Create .claude/commands/dbt-audit.md:

---
allowed-tools: Read, Glob, Bash(dbt:*)
argument-hint: model_name
description: Audit a model for dbt best practices
---
## Your task
Audit **$ARGUMENTS** and tell me if anything looks off.
Check:
1. **Code quality**: Uses CTEs (not subqueries), has comments where logic is complex, follows naming conventions
2. **Documentation**: Model is described in YAML, key columns are documented
3. **Testing**: Has primary key tests (unique + not_null), critical columns are tested
4. **Dependencies**: Run `dbt ls --select +$ARGUMENTS` — is it referencing base models or raw tables directly?
Be specific. If something's missing, show me exactly what to add.

Usage: /project:dbt-audit mrt__sales__orders

Notice the allowed-tools field: Read and Glob for inspecting files, Bash(dbt:*) for running dbt commands.
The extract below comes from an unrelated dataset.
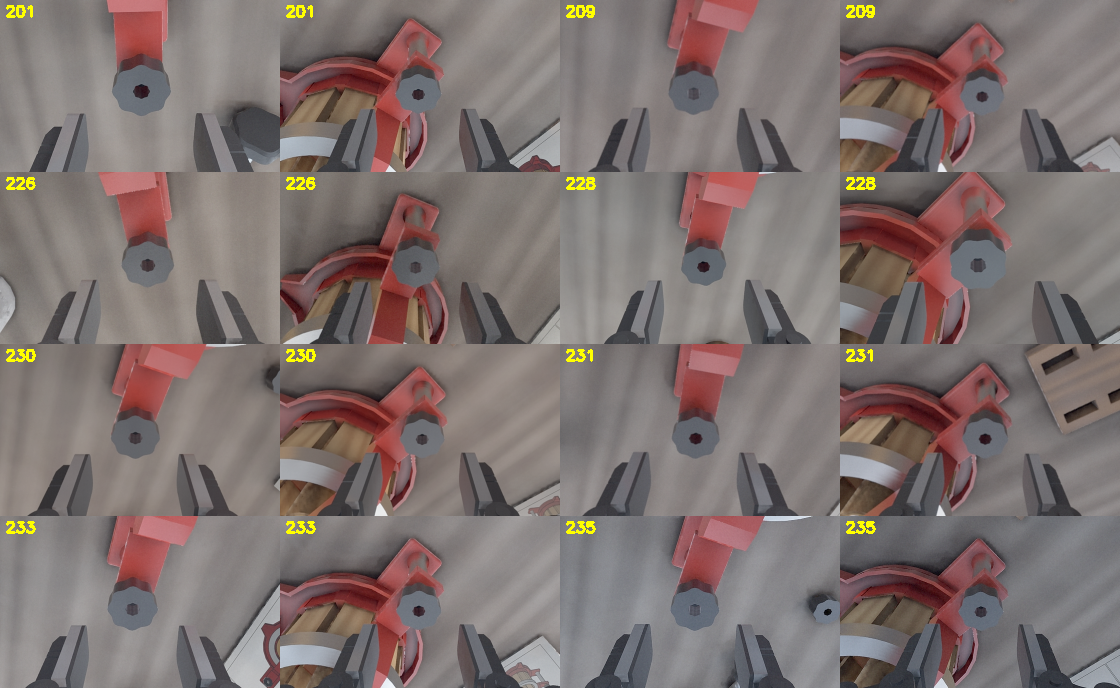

No Write — this command is read-only. It reports findings but doesn’t change anything. You decide what to fix.

The dependency check (dbt ls --select +model) surfaces cases where mart models reference raw sources directly, bypassing the base layer, or where models have unexpectedly deep dependency chains.

/dbt-cleanup: Clean Up Development Artifacts

Create .claude/commands/dbt-cleanup.md:

---
allowed-tools: Bash(dbt:*), Bash(rm:*)
description: Clean up dbt development artifacts
---
## Your task
Clean up the local environment:
1. Remove `target/` (compiled artifacts)
2. Remove `dbt_packages/` (installed packages)
3. Run `dbt clean`
4. Run `dbt deps` to reinstall packages fresh
Tell me how much space was freed up.

A housekeeping command. When compiled artifacts get stale, package versions drift, or you’re getting mysterious errors that might be cached state, /project:dbt-cleanup resets everything. The Bash(rm:*) tool permission is scoped to rm commands — Claude can delete artifacts but nothing else.

Designing Commands for Your Team

The five commands above cover common operations, but the real value comes from commands tailored to your project’s specific workflows. A few principles from Claude Code Slash Commands for dbt that apply especially to operational commands:

Include context with ! blocks. The dbt-build command shows the current branch and modified files. The dbt-base command reads existing models. This context makes Claude’s output more relevant than a blind execution.

Scope allowed-tools tightly. Audit commands don’t need write access. Build commands don’t need file editing. Each constraint reduces the chance of Claude doing something unexpected.

Keep the variable part in $ARGUMENTS. The workflow steps, quality standards, and conventions should be fixed in the command. Only the model name or target comes from the user.

Combine with hooks. When you run /project:dbt-build, the safety hook still fires on the dbt command. The Stop hook still runs quality checks after Claude finishes. Commands and hooks work together — commands define what to do, hooks enforce how it’s done.